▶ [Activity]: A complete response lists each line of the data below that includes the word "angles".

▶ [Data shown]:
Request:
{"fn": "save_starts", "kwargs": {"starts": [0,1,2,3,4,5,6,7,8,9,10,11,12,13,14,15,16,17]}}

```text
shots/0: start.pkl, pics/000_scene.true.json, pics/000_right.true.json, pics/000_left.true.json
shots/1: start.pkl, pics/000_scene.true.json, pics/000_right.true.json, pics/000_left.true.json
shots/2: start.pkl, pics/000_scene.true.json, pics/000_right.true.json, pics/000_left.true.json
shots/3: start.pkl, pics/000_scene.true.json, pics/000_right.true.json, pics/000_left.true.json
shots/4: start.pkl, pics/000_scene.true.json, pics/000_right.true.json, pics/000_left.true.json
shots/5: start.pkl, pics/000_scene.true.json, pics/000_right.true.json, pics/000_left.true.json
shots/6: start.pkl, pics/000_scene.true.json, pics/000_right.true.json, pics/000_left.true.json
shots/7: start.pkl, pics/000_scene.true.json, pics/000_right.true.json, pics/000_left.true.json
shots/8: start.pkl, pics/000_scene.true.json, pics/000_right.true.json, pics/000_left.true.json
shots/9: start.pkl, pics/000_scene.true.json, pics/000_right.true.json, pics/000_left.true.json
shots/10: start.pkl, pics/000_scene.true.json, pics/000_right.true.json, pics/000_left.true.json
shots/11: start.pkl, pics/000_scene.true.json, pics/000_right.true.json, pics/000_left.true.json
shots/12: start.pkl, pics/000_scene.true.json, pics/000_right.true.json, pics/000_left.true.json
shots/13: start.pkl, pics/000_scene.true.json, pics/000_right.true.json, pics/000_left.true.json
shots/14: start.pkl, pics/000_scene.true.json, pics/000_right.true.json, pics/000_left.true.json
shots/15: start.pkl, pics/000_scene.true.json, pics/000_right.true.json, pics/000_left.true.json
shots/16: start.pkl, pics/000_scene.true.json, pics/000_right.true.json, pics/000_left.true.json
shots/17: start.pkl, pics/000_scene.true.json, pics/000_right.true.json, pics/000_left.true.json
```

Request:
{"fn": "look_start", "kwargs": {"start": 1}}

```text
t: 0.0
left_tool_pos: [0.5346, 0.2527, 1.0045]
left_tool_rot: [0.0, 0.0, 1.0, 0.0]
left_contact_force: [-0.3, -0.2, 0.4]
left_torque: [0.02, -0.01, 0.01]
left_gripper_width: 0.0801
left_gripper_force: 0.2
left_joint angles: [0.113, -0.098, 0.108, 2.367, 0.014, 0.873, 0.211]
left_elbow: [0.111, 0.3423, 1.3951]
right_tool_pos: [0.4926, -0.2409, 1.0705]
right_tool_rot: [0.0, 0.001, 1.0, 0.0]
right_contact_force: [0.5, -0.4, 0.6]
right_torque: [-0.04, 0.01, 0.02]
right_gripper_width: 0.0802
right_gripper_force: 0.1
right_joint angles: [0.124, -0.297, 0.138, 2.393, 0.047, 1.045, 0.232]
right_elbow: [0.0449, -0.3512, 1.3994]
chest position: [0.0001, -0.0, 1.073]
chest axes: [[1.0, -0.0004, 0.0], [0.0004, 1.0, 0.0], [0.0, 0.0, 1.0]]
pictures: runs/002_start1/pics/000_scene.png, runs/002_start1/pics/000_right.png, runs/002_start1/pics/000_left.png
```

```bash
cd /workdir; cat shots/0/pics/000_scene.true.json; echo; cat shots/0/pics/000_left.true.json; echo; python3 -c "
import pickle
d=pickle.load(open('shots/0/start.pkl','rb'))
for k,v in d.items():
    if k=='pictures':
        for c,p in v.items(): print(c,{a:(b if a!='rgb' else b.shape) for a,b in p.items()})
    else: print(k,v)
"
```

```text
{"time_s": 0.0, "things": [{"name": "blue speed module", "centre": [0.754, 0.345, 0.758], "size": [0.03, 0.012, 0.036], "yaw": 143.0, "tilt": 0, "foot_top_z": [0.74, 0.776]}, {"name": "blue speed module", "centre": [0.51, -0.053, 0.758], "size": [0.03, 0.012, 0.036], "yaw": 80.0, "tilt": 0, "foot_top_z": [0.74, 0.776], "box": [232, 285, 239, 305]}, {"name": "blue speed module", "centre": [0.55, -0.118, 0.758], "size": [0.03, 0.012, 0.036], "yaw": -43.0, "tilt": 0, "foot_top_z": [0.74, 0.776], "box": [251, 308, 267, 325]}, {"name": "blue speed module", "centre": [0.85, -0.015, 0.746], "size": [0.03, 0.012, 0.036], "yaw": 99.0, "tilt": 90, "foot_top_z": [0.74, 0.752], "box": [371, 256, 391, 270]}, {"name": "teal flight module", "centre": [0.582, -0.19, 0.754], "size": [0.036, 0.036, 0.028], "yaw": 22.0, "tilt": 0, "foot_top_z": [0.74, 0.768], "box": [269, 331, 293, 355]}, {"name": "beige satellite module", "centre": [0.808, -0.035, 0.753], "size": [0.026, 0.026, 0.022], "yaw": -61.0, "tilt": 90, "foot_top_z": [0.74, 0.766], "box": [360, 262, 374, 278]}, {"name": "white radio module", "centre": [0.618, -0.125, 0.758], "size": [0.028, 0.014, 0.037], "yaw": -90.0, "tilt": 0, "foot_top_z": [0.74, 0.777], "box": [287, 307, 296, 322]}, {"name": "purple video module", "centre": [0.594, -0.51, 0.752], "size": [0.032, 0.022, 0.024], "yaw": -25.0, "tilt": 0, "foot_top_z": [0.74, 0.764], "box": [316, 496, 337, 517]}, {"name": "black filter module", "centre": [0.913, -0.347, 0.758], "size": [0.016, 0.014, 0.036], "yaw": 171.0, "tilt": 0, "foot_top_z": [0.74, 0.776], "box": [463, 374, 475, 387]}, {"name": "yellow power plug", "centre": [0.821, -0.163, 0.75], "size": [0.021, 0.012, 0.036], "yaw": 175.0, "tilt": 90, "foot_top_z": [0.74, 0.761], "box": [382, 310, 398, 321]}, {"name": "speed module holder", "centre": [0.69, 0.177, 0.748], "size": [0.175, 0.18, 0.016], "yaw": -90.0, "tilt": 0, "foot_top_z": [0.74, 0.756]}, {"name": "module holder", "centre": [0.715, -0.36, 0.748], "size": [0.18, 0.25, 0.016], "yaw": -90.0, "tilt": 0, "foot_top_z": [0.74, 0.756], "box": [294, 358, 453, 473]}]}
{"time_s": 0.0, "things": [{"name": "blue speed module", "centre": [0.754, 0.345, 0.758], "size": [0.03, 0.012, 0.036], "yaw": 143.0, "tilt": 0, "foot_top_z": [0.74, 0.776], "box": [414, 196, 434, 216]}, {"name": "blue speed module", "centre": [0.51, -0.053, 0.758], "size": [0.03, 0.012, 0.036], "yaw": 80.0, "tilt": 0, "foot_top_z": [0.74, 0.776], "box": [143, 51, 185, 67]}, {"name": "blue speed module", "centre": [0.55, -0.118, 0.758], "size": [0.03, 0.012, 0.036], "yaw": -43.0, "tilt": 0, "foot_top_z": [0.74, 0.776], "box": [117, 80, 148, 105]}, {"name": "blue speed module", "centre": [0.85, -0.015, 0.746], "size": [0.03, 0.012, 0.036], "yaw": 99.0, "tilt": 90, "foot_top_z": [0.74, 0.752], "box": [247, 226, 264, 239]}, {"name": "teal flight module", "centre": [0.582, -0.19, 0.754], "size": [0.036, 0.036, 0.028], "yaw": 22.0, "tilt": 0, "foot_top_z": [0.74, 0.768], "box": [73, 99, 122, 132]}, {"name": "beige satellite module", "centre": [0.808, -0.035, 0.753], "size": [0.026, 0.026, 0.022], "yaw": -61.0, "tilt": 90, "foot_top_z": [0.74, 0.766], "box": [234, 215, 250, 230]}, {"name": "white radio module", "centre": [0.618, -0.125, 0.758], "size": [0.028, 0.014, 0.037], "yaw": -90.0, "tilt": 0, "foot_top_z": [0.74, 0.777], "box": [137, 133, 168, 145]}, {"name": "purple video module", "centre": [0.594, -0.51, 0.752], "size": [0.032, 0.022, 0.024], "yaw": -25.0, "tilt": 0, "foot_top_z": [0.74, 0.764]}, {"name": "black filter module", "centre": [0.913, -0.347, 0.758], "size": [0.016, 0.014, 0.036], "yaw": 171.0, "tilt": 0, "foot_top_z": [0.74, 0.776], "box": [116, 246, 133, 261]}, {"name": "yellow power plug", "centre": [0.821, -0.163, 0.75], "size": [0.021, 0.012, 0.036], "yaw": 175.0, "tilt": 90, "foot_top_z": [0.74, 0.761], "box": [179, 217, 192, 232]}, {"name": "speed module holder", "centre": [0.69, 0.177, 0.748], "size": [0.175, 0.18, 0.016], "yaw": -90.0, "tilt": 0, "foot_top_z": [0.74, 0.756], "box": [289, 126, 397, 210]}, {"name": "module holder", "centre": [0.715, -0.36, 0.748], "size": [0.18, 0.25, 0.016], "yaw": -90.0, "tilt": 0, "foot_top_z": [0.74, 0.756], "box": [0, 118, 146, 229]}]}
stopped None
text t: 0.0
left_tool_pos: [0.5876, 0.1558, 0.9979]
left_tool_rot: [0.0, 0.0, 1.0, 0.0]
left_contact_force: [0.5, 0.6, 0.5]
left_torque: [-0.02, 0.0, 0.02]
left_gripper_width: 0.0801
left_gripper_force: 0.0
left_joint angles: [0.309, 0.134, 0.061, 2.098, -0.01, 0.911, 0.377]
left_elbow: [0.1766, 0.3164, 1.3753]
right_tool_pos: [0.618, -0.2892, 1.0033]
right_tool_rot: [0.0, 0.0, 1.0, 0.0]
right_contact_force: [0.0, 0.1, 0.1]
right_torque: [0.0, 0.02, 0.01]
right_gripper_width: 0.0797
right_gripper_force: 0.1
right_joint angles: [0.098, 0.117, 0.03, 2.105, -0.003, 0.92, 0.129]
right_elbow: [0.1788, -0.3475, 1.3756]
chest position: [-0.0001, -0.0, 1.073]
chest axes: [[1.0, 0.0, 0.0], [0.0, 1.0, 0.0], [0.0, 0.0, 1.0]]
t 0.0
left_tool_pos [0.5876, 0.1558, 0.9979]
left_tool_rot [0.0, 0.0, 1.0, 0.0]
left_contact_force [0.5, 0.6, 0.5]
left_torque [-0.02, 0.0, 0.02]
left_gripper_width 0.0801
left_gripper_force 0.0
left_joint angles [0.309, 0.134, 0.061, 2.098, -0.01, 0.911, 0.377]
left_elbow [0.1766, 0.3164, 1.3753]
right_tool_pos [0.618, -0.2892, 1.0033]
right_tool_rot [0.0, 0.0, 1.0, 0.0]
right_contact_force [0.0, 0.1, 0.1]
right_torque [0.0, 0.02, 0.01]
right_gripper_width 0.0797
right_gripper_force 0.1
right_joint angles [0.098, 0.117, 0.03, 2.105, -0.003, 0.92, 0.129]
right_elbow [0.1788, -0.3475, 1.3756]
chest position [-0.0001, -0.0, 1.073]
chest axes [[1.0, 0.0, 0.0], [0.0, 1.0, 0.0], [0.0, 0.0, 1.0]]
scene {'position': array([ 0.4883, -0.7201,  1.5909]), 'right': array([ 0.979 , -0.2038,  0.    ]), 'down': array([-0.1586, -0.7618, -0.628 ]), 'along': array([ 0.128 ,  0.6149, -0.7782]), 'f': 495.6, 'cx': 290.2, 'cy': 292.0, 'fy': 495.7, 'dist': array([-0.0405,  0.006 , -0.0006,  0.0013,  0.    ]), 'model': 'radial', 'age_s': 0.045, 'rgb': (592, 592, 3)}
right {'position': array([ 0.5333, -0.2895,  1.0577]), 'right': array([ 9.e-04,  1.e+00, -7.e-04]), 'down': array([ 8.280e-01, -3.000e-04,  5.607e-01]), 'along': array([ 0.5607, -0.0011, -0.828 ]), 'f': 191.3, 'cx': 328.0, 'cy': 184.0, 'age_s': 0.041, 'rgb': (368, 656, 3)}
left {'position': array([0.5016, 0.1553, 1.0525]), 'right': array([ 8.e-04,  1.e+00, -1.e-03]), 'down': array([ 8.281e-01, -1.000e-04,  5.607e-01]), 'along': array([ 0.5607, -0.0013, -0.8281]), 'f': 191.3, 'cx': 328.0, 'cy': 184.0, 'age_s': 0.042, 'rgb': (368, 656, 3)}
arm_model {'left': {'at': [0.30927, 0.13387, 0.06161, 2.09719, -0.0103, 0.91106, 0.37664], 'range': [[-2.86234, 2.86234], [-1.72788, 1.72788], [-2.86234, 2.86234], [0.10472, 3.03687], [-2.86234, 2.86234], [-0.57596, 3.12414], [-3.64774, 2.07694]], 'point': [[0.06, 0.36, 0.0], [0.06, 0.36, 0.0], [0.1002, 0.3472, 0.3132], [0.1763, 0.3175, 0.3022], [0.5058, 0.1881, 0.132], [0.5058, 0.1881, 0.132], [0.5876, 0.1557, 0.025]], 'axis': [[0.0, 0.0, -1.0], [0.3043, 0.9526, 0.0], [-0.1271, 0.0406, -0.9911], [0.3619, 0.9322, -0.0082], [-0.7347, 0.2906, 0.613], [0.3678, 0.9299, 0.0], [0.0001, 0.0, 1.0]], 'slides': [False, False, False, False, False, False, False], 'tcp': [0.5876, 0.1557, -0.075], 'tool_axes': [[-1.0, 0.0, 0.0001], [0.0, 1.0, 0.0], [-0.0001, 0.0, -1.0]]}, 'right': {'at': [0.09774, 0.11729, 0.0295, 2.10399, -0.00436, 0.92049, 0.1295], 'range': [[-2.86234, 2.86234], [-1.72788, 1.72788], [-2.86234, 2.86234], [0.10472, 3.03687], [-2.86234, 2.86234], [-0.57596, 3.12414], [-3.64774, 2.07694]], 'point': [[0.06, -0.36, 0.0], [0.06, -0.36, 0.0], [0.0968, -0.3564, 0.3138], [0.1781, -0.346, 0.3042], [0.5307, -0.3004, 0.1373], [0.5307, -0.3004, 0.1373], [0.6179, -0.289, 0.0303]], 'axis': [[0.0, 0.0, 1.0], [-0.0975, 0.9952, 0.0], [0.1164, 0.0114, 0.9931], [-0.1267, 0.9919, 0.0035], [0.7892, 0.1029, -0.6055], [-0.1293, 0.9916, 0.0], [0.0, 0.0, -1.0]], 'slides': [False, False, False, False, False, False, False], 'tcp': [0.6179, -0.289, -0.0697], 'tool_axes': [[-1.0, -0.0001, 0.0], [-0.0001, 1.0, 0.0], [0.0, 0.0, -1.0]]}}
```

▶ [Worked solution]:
left_joint angles: [0.113, -0.098, 0.108, 2.367, 0.014, 0.873, 0.211]
right_joint angles: [0.124, -0.297, 0.138, 2.393, 0.047, 1.045, 0.232]
left_joint angles: [0.309, 0.134, 0.061, 2.098, -0.01, 0.911, 0.377]
right_joint angles: [0.098, 0.117, 0.03, 2.105, -0.003, 0.92, 0.129]
left_joint angles [0.309, 0.134, 0.061, 2.098, -0.01, 0.911, 0.377]
right_joint angles [0.098, 0.117, 0.03, 2.105, -0.003, 0.92, 0.129]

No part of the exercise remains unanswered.